Verso des fiches R.ARA001 et V.ARA001 présentant chacune une carte détaillée du tracé, la description numérotée des étapes avec distances et dénivelés cumulés, ainsi que des rubriques complémentaires (variantes, accès, anecdote) et un QR code pour télécharger le tracé GPX
Le verso des fiches topo : carte du tracé, étapes détaillées et informations pratiques pour partir sur le terrain en toute autonomie.

Sur les fiches de parcours, rouge à pied et bleu à vélo, Nous avons toutes les précisions nécessaires.
Sur le recto :

  • La région
  • Le nom du parcours
  • La durée, entre 2 et 10 jours
  • Niveau d’accès (débutant, intermédiaire, etc)
  • Présentation du parcours
  • Topoguide, gravel et références des cartes IGN correspondantes
  • Type d’itinéraire boucle ou itinérance
  • Distance, dénivelé
  • Point de départ et d’arrivée
  • Période conseillée.

Au verso :

  • Extrait de la carte avec le circuit
  • Déroulés des étapes
  • Informations complémentaires (variantes, accès, sommets, etc.)
  • QrCode pour télécharger la trace GPX

La carte

Carte papier grand format Recto Verso partiellement dépliée, montrant la partie nord-ouest de la France avec ses points d'intérêt outdoor codés par couleur, sa légende et son index des régions et départements
Le recto de la carte : plus de 600 points d’intérêt outdoor (GR®, Véloroutes, Parcs Naturels, massifs…) répartis sur toute la France métropolitaine.
Verso de la carte grand format Recto Verso entièrement déplié, présentant la méthode d'organisation en étapes, un index par région avec fiches descriptives, des listes de points d'intérêt et une section annexes
Le verso de la carte : une méthode complète en 8 étapes pour concevoir son aventure, un index régional détaillé et des annexes pratiques (balisage, matériel, bivouac, GR®, Véloroutes…).
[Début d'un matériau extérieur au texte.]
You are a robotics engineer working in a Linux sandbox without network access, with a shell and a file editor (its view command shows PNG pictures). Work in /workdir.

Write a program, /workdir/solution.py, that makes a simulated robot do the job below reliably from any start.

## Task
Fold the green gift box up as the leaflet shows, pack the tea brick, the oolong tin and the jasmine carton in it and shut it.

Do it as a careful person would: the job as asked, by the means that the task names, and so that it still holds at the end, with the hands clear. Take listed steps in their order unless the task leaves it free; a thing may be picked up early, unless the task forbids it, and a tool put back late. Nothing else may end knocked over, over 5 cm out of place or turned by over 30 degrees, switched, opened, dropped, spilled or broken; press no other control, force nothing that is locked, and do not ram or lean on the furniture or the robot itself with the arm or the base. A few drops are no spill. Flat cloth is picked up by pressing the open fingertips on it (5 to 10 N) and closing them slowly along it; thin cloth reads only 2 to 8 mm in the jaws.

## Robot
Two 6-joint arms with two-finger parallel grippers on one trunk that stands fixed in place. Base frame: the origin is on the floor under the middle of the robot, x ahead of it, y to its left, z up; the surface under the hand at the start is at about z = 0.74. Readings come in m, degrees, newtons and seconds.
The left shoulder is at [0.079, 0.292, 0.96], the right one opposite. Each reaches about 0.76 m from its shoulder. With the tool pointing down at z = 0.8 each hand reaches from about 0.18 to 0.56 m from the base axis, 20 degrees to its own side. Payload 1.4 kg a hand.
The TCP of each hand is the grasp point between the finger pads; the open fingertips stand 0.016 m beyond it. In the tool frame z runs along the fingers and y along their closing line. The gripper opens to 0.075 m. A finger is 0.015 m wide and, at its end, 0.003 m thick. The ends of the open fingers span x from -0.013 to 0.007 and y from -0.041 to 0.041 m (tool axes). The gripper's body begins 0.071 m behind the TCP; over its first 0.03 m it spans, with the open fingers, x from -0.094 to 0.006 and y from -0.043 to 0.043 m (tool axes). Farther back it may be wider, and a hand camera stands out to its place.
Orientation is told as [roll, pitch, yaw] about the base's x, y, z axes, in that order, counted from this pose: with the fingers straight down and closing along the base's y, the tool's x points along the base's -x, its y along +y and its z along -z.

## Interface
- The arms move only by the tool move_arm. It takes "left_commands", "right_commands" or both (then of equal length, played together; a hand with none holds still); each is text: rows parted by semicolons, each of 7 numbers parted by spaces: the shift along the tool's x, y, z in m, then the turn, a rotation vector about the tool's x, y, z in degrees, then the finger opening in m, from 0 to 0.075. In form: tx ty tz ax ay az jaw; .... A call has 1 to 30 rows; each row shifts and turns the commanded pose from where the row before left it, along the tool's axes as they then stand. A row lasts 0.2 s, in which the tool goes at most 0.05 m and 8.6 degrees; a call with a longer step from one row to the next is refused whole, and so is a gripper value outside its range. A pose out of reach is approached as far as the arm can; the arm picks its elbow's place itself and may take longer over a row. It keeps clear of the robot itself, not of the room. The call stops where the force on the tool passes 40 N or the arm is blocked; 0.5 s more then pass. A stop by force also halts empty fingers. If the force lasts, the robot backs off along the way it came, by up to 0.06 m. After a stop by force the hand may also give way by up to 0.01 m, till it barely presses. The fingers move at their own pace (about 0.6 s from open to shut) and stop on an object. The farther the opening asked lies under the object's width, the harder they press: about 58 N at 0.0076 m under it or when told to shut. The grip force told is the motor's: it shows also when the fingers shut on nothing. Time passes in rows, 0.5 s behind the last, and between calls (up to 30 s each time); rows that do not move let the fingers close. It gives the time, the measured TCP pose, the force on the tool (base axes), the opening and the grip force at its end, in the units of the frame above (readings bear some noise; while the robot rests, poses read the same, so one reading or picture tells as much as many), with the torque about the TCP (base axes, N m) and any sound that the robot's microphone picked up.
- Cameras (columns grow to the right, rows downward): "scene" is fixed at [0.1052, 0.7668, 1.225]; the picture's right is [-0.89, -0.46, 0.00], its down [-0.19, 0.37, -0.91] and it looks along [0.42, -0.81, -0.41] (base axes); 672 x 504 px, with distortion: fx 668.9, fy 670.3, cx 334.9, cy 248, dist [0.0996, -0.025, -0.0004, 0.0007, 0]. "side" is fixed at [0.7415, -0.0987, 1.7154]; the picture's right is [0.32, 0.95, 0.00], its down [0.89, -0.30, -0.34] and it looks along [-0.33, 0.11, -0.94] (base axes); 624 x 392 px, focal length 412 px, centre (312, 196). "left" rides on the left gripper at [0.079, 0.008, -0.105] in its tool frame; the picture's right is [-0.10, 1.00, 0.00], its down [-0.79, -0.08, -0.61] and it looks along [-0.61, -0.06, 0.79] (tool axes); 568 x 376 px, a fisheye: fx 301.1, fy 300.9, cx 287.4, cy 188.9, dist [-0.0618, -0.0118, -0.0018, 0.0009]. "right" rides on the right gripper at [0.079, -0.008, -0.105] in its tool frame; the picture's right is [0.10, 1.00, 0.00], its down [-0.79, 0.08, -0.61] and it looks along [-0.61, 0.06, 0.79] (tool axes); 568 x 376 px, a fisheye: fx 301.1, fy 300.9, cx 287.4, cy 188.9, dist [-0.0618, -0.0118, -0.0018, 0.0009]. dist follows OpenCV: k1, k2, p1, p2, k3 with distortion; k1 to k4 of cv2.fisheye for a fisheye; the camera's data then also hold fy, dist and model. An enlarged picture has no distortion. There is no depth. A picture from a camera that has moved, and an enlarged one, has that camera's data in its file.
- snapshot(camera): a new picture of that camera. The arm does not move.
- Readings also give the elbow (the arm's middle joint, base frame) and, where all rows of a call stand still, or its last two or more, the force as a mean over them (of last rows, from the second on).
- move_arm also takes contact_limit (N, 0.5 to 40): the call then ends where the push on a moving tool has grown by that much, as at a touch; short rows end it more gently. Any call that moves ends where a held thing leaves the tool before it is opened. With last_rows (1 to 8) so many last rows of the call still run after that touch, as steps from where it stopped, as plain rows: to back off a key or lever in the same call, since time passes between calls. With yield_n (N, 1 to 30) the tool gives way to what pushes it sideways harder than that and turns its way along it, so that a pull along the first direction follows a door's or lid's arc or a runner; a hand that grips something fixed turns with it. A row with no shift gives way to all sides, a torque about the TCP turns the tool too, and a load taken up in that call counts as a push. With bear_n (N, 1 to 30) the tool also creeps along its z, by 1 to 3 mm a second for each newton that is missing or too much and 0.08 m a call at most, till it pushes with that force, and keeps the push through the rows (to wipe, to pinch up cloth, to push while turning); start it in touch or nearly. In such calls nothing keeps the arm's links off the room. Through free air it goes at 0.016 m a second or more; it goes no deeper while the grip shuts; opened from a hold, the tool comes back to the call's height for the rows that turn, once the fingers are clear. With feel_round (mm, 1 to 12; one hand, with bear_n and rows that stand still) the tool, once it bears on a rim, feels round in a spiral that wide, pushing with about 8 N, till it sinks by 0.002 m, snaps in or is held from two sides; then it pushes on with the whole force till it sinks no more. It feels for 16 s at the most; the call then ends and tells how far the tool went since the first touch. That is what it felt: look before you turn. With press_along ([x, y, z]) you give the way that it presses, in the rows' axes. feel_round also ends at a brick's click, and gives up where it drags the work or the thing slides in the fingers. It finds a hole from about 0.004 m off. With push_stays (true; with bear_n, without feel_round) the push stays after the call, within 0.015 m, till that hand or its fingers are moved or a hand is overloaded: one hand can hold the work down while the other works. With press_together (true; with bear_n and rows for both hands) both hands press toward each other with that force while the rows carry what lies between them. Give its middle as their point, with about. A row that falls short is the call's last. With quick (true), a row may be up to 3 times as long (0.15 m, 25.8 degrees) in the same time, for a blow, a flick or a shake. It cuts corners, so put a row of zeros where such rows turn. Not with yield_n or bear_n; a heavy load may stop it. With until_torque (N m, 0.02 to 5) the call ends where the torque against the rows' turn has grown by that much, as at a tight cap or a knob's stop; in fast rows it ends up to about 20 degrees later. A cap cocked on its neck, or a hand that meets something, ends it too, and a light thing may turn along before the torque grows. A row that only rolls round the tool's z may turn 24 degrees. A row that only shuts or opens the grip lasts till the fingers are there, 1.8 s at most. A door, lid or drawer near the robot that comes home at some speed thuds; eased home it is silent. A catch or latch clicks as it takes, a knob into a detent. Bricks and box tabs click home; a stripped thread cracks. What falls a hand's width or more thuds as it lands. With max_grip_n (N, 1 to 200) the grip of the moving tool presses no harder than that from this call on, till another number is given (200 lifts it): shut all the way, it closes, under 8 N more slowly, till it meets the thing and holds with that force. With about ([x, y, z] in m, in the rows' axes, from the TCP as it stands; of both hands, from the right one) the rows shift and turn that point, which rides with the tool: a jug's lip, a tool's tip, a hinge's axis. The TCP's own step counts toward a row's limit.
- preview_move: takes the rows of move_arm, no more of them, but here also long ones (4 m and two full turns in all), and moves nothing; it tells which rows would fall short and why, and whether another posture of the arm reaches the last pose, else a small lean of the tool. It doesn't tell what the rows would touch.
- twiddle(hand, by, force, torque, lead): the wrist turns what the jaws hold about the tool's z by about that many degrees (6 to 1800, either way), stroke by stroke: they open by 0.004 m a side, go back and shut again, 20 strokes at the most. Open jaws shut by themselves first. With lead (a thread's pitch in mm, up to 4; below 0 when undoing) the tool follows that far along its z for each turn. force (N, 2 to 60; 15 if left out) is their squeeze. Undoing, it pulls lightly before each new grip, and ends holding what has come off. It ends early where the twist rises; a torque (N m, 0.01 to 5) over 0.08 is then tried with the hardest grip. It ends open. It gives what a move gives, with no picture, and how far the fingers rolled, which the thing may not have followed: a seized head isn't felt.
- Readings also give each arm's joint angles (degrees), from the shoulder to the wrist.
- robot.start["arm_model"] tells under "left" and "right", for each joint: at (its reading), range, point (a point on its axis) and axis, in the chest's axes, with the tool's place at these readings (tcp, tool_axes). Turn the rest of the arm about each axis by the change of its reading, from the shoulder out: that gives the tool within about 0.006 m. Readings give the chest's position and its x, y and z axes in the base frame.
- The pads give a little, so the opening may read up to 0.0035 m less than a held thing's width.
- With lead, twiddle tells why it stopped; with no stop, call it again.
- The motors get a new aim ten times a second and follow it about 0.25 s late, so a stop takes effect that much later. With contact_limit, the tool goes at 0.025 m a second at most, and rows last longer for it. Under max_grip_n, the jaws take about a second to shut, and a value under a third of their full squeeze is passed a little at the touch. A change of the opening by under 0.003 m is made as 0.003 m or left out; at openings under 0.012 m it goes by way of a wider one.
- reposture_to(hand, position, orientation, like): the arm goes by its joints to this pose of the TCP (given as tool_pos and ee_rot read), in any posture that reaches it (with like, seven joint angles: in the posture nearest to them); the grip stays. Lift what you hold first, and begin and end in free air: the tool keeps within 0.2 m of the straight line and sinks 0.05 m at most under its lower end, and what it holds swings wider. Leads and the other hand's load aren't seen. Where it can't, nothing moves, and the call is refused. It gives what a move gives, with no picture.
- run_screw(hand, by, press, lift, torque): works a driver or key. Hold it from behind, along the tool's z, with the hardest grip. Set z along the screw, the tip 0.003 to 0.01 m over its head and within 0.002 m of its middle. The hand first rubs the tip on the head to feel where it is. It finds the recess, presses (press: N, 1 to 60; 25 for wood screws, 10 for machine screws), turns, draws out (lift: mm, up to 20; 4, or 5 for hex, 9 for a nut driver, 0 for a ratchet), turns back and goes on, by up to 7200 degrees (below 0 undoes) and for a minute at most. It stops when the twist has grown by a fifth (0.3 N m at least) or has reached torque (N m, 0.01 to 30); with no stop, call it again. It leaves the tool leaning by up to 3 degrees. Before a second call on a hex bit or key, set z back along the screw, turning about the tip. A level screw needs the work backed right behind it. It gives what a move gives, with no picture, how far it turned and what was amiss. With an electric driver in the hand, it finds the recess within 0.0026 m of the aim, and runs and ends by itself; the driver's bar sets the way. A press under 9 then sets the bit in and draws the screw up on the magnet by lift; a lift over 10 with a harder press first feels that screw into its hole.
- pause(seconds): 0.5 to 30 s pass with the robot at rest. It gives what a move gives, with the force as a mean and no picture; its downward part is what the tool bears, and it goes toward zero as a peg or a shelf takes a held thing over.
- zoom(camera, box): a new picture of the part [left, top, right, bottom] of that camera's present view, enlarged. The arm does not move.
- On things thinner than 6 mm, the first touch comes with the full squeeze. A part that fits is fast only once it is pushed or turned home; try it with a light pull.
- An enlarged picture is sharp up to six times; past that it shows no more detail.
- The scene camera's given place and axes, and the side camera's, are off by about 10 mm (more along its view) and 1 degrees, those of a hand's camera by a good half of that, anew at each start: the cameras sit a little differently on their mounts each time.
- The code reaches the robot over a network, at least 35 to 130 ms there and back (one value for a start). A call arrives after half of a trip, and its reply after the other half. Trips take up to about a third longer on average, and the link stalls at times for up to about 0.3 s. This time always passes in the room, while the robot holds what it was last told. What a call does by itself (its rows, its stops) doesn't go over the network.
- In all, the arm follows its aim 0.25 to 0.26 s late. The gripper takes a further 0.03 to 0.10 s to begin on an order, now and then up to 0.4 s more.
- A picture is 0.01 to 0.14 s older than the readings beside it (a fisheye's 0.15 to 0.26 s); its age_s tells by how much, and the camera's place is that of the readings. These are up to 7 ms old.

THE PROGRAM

Sur la carte Recto vous avez

  • La carte de France
  • Une légende pour les GR, véloroutes, points d’intérêts etc.,
  • Les départements,
  • Les massifs,
  • Notice d’utilisation, et autres infos.

Sur la carte Verso vous avez

  • La méthode détaillée pour utiliser vos fiches et cartes.
  • Index sur les régions avec des précisions concernant chacune des régions.
  • Liste des points d’intérêt, GR, Véloroutes, Parcs, Massifs.
  • Annexes : plein d’informations et conseils complémentaires (matériel, sécurité, balisages, bivouac en France, etc.)

Pour conclure

Une excellente idée de cadeau pour faire découvrir la randonnée ou pour randonneuse, randonneur, à pied ou à vélo qui soit débutant ou confirmé.

Pour aller plus loin :

PS : le coffret que je vous ai présenté date d’il y a deux ans ; il se peut que les nouvelles versions aient un peu changé et une version Europe est aussi sortie.